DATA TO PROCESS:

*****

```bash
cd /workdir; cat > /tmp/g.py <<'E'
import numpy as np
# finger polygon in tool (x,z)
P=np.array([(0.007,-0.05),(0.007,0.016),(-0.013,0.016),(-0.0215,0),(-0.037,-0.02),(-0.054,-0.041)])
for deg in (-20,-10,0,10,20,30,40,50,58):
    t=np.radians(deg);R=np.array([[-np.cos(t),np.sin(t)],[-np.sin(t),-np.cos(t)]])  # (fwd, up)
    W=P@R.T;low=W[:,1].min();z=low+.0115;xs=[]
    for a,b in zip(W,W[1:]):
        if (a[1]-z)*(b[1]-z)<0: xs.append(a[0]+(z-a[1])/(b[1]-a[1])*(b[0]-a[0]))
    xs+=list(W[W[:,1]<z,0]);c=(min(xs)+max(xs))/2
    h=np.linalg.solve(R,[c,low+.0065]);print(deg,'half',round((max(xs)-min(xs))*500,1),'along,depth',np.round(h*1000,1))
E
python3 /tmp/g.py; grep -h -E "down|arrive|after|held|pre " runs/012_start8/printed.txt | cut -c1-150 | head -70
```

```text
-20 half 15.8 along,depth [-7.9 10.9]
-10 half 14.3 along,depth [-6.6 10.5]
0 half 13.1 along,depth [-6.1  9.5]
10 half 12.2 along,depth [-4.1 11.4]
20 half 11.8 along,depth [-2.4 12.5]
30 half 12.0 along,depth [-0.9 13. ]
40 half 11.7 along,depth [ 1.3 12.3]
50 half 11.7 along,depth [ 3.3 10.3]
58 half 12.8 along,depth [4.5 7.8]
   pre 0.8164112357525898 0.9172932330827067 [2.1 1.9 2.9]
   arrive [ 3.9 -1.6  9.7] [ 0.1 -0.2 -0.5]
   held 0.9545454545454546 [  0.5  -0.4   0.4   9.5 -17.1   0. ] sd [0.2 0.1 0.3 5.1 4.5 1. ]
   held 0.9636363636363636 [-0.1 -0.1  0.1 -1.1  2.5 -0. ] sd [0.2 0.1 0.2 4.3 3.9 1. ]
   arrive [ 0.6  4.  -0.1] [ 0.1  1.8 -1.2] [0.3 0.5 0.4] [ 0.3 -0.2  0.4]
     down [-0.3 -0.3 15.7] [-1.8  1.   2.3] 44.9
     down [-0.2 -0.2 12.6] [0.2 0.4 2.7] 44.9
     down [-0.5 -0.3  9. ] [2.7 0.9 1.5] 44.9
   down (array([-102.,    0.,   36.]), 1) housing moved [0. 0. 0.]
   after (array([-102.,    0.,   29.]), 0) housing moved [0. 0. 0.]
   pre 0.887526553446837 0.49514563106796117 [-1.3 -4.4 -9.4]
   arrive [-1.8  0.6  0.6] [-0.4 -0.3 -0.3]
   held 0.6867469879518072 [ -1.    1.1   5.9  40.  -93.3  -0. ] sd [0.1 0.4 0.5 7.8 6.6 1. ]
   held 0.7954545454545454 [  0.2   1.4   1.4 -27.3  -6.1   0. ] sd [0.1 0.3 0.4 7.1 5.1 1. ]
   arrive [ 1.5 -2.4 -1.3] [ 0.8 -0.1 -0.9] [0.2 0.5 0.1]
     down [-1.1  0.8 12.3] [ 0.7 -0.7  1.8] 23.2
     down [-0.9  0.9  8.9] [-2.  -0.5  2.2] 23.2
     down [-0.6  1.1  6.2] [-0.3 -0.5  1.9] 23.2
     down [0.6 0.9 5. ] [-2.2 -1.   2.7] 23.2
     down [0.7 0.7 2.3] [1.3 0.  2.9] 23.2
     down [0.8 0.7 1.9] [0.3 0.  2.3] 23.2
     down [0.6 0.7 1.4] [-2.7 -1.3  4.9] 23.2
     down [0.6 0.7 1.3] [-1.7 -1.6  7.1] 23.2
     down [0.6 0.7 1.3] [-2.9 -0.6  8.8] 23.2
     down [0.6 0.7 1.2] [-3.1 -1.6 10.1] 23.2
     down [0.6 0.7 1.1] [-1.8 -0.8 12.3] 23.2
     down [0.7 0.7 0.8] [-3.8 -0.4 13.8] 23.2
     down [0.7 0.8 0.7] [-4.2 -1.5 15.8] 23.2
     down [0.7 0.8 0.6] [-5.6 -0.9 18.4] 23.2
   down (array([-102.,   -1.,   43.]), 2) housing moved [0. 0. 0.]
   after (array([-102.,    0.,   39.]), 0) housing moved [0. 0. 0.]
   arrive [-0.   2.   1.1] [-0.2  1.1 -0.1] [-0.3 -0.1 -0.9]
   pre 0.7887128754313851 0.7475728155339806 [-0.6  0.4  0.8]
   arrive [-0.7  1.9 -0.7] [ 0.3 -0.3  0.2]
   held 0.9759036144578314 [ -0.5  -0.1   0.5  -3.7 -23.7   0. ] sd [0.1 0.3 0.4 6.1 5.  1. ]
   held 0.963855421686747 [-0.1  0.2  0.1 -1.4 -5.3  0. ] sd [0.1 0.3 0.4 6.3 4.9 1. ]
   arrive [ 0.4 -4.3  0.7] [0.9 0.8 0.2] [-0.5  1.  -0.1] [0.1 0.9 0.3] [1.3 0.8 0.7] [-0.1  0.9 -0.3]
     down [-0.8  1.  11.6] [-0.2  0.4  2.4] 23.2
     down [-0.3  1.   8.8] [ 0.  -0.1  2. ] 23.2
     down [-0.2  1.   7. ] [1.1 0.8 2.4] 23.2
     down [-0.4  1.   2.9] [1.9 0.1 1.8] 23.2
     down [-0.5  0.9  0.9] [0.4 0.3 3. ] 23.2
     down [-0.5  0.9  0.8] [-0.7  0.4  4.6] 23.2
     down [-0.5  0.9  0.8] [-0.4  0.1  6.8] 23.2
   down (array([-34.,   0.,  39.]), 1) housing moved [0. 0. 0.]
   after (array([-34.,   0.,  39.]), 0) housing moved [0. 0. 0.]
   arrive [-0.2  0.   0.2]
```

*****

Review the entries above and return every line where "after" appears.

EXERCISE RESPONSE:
python3 /tmp/g.py; grep -h -E "down|arrive|after|held|pre " runs/012_start8/printed.txt | cut -c1-150 | head -70
   after (array([-102.,    0.,   29.]), 0) housing moved [0. 0. 0.]
   after (array([-102.,    0.,   39.]), 0) housing moved [0. 0. 0.]
   after (array([-34.,   0.,  39.]), 0) housing moved [0. 0. 0.]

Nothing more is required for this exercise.